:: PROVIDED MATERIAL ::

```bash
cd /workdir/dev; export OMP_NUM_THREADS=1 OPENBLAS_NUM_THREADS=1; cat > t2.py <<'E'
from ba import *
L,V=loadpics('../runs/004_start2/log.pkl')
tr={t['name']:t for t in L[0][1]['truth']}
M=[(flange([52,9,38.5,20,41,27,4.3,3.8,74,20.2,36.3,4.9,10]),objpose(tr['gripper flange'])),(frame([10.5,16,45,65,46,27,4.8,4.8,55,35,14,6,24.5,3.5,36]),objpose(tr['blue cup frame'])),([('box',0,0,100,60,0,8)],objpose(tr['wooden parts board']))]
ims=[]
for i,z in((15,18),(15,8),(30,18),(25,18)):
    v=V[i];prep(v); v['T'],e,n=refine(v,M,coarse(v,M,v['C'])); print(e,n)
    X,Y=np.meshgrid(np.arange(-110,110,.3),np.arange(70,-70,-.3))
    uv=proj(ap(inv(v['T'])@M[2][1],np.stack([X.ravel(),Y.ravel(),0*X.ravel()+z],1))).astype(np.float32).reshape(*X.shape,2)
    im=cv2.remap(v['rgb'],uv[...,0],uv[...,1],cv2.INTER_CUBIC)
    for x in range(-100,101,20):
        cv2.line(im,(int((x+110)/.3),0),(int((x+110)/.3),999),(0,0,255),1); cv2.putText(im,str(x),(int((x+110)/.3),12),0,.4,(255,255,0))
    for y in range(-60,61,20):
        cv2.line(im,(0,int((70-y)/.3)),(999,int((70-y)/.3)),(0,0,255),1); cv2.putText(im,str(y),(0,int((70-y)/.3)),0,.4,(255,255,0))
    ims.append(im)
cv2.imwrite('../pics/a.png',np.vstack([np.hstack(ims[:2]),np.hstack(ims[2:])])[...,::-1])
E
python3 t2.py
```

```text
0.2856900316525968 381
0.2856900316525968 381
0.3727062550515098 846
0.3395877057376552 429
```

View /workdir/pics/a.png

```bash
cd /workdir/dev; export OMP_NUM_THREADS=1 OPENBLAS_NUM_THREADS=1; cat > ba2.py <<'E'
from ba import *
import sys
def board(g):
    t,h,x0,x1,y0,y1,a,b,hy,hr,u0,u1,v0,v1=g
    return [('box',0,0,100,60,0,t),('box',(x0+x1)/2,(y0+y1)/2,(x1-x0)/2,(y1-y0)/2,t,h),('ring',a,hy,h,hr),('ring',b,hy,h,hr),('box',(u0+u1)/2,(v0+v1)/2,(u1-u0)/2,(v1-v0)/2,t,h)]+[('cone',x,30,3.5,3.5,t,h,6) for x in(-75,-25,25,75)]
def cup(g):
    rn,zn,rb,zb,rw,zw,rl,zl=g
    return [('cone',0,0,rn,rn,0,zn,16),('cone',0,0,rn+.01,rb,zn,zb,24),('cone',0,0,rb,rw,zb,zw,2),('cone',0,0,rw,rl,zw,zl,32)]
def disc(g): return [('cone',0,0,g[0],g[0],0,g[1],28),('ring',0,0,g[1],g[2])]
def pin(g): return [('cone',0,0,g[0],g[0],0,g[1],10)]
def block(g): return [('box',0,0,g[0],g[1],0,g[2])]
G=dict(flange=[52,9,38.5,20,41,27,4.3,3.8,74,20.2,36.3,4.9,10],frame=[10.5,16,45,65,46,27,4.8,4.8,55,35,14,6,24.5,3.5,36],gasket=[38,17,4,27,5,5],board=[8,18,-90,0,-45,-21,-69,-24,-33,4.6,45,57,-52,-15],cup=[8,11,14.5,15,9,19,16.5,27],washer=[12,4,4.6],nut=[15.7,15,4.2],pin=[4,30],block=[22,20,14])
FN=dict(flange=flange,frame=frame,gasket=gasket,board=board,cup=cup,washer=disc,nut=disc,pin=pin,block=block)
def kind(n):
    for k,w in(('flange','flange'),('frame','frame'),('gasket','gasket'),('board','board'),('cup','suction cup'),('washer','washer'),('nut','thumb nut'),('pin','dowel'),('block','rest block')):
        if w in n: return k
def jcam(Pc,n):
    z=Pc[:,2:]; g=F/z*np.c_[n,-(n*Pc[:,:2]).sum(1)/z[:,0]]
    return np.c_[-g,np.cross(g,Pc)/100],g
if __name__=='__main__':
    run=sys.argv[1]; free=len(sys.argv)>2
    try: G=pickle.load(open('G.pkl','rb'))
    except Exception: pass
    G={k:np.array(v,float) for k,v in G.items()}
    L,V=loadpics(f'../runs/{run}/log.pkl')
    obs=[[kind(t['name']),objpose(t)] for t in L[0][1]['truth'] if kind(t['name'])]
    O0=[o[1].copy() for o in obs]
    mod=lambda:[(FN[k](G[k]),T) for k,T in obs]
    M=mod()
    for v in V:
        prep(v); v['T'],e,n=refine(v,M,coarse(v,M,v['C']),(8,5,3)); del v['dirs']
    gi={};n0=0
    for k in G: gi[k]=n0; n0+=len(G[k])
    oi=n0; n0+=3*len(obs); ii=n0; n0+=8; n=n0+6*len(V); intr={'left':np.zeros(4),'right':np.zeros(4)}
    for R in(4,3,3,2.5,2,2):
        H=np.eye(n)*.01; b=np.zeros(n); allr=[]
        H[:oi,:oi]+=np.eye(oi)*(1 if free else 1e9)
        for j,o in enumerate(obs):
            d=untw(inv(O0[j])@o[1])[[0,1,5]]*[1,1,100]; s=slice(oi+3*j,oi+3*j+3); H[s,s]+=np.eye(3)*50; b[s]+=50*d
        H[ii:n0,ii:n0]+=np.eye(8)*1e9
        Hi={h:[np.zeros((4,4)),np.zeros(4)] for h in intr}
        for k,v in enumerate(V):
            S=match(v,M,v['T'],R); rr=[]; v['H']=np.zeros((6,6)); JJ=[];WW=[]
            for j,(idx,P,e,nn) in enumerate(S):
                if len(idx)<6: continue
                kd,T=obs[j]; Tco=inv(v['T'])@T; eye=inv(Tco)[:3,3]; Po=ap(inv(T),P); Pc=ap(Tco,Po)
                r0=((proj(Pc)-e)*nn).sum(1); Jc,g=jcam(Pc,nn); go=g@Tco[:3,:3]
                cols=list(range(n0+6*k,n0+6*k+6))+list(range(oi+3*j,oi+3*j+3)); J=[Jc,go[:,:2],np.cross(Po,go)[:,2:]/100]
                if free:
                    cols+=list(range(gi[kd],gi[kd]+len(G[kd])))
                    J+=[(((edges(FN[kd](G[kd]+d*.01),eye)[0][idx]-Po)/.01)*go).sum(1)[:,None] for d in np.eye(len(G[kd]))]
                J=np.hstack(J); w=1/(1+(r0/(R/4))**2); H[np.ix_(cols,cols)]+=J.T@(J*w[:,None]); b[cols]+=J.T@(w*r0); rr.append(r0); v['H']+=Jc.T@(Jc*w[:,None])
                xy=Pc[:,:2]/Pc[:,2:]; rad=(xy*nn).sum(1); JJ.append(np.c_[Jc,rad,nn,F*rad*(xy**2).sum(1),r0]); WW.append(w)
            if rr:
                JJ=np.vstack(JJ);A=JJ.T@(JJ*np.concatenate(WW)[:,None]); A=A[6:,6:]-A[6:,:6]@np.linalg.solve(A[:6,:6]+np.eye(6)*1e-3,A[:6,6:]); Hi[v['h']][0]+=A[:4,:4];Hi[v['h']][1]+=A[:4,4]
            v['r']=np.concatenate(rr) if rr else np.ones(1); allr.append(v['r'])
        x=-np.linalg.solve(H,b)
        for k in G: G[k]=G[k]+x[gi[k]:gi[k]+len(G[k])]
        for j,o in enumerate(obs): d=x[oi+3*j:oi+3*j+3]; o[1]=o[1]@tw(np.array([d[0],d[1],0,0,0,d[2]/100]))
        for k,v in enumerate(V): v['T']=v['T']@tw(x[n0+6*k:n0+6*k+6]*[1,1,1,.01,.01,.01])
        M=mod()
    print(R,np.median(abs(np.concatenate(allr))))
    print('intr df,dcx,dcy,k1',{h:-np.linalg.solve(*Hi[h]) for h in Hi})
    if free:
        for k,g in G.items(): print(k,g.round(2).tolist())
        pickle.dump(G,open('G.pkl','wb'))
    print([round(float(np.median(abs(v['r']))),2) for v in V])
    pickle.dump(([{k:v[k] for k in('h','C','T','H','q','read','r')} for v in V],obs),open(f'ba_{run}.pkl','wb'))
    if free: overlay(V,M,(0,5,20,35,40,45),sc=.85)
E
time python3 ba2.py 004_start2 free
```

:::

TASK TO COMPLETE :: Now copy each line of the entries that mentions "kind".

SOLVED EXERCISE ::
def kind(n):
    obs=[[kind(t['name']),objpose(t)] for t in L[0][1]['truth'] if kind(t['name'])]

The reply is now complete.